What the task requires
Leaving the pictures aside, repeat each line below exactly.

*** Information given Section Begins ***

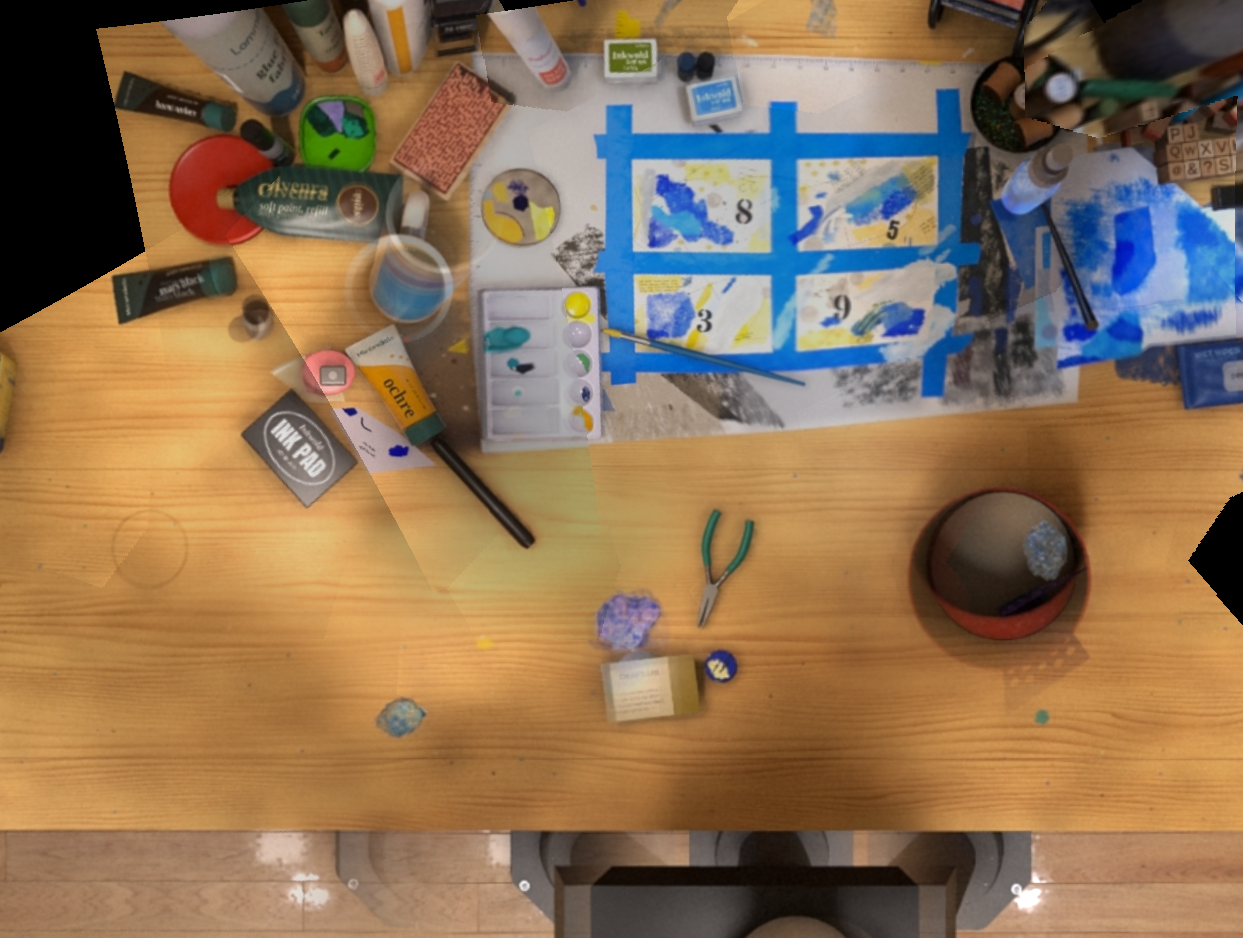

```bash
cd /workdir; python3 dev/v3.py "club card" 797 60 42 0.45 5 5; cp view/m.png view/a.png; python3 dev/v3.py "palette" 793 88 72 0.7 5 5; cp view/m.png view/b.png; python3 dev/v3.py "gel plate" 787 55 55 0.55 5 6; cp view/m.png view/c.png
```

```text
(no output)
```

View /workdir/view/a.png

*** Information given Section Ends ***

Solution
```bash
cd /workdir; python3 dev/v3.py "club card" 797 60 42 0.45 5 5; cp view/m.png view/a.png; python3 dev/v3.py "palette" 793 88 72 0.7 5 5; cp view/m.png view/b.png; python3 dev/v3.py "gel plate" 787 55 55 0.55 5 6; cp view/m.png view/c.png
```

```text
(no output)
```

View /workdir/view/a.png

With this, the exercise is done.